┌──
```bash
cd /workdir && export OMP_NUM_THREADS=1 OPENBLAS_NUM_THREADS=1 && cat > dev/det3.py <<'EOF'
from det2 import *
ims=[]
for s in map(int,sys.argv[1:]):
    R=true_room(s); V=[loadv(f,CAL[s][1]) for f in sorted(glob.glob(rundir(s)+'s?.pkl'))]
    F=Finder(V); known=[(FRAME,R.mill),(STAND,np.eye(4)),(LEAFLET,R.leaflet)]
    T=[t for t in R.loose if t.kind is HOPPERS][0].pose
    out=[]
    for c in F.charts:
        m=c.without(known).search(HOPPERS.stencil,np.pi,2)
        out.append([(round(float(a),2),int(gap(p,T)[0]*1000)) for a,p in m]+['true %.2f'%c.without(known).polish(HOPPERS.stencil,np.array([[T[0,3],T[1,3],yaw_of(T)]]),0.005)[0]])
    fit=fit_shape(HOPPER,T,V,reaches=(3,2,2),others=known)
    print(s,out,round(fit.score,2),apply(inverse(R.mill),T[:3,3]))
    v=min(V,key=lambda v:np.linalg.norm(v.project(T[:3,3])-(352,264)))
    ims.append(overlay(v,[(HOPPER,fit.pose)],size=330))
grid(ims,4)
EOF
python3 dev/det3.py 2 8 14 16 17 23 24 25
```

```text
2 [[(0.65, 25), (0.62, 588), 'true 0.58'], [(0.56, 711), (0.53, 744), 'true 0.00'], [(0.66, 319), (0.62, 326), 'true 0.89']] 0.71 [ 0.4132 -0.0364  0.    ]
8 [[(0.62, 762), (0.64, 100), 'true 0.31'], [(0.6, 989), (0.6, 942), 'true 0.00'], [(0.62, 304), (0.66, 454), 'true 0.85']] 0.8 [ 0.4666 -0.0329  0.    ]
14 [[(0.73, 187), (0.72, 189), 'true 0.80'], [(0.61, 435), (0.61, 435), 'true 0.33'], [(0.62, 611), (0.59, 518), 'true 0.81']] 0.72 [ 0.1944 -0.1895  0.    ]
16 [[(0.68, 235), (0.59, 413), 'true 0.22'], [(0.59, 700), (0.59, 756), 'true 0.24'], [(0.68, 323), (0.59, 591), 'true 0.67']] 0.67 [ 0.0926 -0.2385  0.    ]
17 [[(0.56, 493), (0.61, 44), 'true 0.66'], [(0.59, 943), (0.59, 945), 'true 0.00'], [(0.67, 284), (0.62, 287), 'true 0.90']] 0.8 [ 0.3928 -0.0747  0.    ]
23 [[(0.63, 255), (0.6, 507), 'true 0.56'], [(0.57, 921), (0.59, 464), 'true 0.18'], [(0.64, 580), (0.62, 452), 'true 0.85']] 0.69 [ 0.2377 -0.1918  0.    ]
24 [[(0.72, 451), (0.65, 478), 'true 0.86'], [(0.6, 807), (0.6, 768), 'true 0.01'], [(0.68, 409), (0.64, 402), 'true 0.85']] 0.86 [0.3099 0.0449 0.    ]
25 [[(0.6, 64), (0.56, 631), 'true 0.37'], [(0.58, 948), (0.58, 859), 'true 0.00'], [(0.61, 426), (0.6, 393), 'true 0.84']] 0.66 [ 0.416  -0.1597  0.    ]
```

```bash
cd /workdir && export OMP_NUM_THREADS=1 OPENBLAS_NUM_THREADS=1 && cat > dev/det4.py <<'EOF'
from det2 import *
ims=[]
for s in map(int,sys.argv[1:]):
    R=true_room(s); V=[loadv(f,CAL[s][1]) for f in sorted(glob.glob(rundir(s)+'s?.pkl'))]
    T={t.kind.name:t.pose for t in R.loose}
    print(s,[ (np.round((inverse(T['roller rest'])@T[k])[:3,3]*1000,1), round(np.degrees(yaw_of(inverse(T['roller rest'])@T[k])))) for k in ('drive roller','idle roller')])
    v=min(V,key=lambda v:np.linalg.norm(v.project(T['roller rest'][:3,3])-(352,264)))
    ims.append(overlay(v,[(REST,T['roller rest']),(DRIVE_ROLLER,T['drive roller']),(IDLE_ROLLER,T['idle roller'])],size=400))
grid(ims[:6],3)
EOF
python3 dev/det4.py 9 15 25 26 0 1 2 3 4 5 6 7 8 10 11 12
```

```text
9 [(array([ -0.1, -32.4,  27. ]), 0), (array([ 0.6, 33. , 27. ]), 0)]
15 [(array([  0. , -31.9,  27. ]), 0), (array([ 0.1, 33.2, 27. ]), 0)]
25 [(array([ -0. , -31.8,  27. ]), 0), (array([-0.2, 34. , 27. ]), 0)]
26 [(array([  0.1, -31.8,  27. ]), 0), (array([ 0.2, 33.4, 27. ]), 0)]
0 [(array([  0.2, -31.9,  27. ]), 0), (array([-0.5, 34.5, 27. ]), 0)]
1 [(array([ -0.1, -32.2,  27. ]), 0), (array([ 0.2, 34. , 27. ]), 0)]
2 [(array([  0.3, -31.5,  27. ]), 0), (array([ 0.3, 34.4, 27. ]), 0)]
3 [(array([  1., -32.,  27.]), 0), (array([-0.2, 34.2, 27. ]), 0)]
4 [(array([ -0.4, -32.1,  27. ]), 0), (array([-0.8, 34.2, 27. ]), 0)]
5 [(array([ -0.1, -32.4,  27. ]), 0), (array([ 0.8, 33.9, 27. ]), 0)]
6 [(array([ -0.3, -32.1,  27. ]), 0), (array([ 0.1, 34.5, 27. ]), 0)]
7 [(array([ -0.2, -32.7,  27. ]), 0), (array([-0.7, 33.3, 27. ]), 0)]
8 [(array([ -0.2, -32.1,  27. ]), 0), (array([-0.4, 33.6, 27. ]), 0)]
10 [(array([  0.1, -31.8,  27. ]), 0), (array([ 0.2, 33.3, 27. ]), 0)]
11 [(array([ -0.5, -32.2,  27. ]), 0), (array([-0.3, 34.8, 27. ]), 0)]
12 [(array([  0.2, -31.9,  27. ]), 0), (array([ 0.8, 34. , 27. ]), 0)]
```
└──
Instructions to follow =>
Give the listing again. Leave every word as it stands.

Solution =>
```bash
cd /workdir && export OMP_NUM_THREADS=1 OPENBLAS_NUM_THREADS=1 && cat > dev/det3.py <<'EOF'
from det2 import *
ims=[]
for s in map(int,sys.argv[1:]):
    R=true_room(s); V=[loadv(f,CAL[s][1]) for f in sorted(glob.glob(rundir(s)+'s?.pkl'))]
    F=Finder(V); known=[(FRAME,R.mill),(STAND,np.eye(4)),(LEAFLET,R.leaflet)]
    T=[t for t in R.loose if t.kind is HOPPERS][0].pose
    out=[]
    for c in F.charts:
        m=c.without(known).search(HOPPERS.stencil,np.pi,2)
        out.append([(round(float(a),2),int(gap(p,T)[0]*1000)) for a,p in m]+['true %.2f'%c.without(known).polish(HOPPERS.stencil,np.array([[T[0,3],T[1,3],yaw_of(T)]]),0.005)[0]])
    fit=fit_shape(HOPPER,T,V,reaches=(3,2,2),others=known)
    print(s,out,round(fit.score,2),apply(inverse(R.mill),T[:3,3]))
    v=min(V,key=lambda v:np.linalg.norm(v.project(T[:3,3])-(352,264)))
    ims.append(overlay(v,[(HOPPER,fit.pose)],size=330))
grid(ims,4)
EOF
python3 dev/det3.py 2 8 14 16 17 23 24 25
```

```text
2 [[(0.65, 25), (0.62, 588), 'true 0.58'], [(0.56, 711), (0.53, 744), 'true 0.00'], [(0.66, 319), (0.62, 326), 'true 0.89']] 0.71 [ 0.4132 -0.0364  0.    ]
8 [[(0.62, 762), (0.64, 100), 'true 0.31'], [(0.6, 989), (0.6, 942), 'true 0.00'], [(0.62, 304), (0.66, 454), 'true 0.85']] 0.8 [ 0.4666 -0.0329  0.    ]
14 [[(0.73, 187), (0.72, 189), 'true 0.80'], [(0.61, 435), (0.61, 435), 'true 0.33'], [(0.62, 611), (0.59, 518), 'true 0.81']] 0.72 [ 0.1944 -0.1895  0.    ]
16 [[(0.68, 235), (0.59, 413), 'true 0.22'], [(0.59, 700), (0.59, 756), 'true 0.24'], [(0.68, 323), (0.59, 591), 'true 0.67']] 0.67 [ 0.0926 -0.2385  0.    ]
17 [[(0.56, 493), (0.61, 44), 'true 0.66'], [(0.59, 943), (0.59, 945), 'true 0.00'], [(0.67, 284), (0.62, 287), 'true 0.90']] 0.8 [ 0.3928 -0.0747  0.    ]
23 [[(0.63, 255), (0.6, 507), 'true 0.56'], [(0.57, 921), (0.59, 464), 'true 0.18'], [(0.64, 580), (0.62, 452), 'true 0.85']] 0.69 [ 0.2377 -0.1918  0.    ]
24 [[(0.72, 451), (0.65, 478), 'true 0.86'], [(0.6, 807), (0.6, 768), 'true 0.01'], [(0.68, 409), (0.64, 402), 'true 0.85']] 0.86 [0.3099 0.0449 0.    ]
25 [[(0.6, 64), (0.56, 631), 'true 0.37'], [(0.58, 948), (0.58, 859), 'true 0.00'], [(0.61, 426), (0.6, 393), 'true 0.84']] 0.66 [ 0.416  -0.1597  0.    ]
```

```bash
cd /workdir && export OMP_NUM_THREADS=1 OPENBLAS_NUM_THREADS=1 && cat > dev/det4.py <<'EOF'
from det2 import *
ims=[]
for s in map(int,sys.argv[1:]):
    R=true_room(s); V=[loadv(f,CAL[s][1]) for f in sorted(glob.glob(rundir(s)+'s?.pkl'))]
    T={t.kind.name:t.pose for t in R.loose}
    print(s,[ (np.round((inverse(T['roller rest'])@T[k])[:3,3]*1000,1), round(np.degrees(yaw_of(inverse(T['roller rest'])@T[k])))) for k in ('drive roller','idle roller')])
    v=min(V,key=lambda v:np.linalg.norm(v.project(T['roller rest'][:3,3])-(352,264)))
    ims.append(overlay(v,[(REST,T['roller rest']),(DRIVE_ROLLER,T['drive roller']),(IDLE_ROLLER,T['idle roller'])],size=400))
grid(ims[:6],3)
EOF
python3 dev/det4.py 9 15 25 26 0 1 2 3 4 5 6 7 8 10 11 12
```

```text
9 [(array([ -0.1, -32.4,  27. ]), 0), (array([ 0.6, 33. , 27. ]), 0)]
15 [(array([  0. , -31.9,  27. ]), 0), (array([ 0.1, 33.2, 27. ]), 0)]
25 [(array([ -0. , -31.8,  27. ]), 0), (array([-0.2, 34. , 27. ]), 0)]
26 [(array([  0.1, -31.8,  27. ]), 0), (array([ 0.2, 33.4, 27. ]), 0)]
0 [(array([  0.2, -31.9,  27. ]), 0), (array([-0.5, 34.5, 27. ]), 0)]
1 [(array([ -0.1, -32.2,  27. ]), 0), (array([ 0.2, 34. , 27. ]), 0)]
2 [(array([  0.3, -31.5,  27. ]), 0), (array([ 0.3, 34.4, 27. ]), 0)]
3 [(array([  1., -32.,  27.]), 0), (array([-0.2, 34.2, 27. ]), 0)]
4 [(array([ -0.4, -32.1,  27. ]), 0), (array([-0.8, 34.2, 27. ]), 0)]
5 [(array([ -0.1, -32.4,  27. ]), 0), (array([ 0.8, 33.9, 27. ]), 0)]
6 [(array([ -0.3, -32.1,  27. ]), 0), (array([ 0.1, 34.5, 27. ]), 0)]
7 [(array([ -0.2, -32.7,  27. ]), 0), (array([-0.7, 33.3, 27. ]), 0)]
8 [(array([ -0.2, -32.1,  27. ]), 0), (array([-0.4, 33.6, 27. ]), 0)]
10 [(array([  0.1, -31.8,  27. ]), 0), (array([ 0.2, 33.3, 27. ]), 0)]
11 [(array([ -0.5, -32.2,  27. ]), 0), (array([-0.3, 34.8, 27. ]), 0)]
12 [(array([  0.2, -31.9,  27. ]), 0), (array([ 0.8, 34. , 27. ]), 0)]
```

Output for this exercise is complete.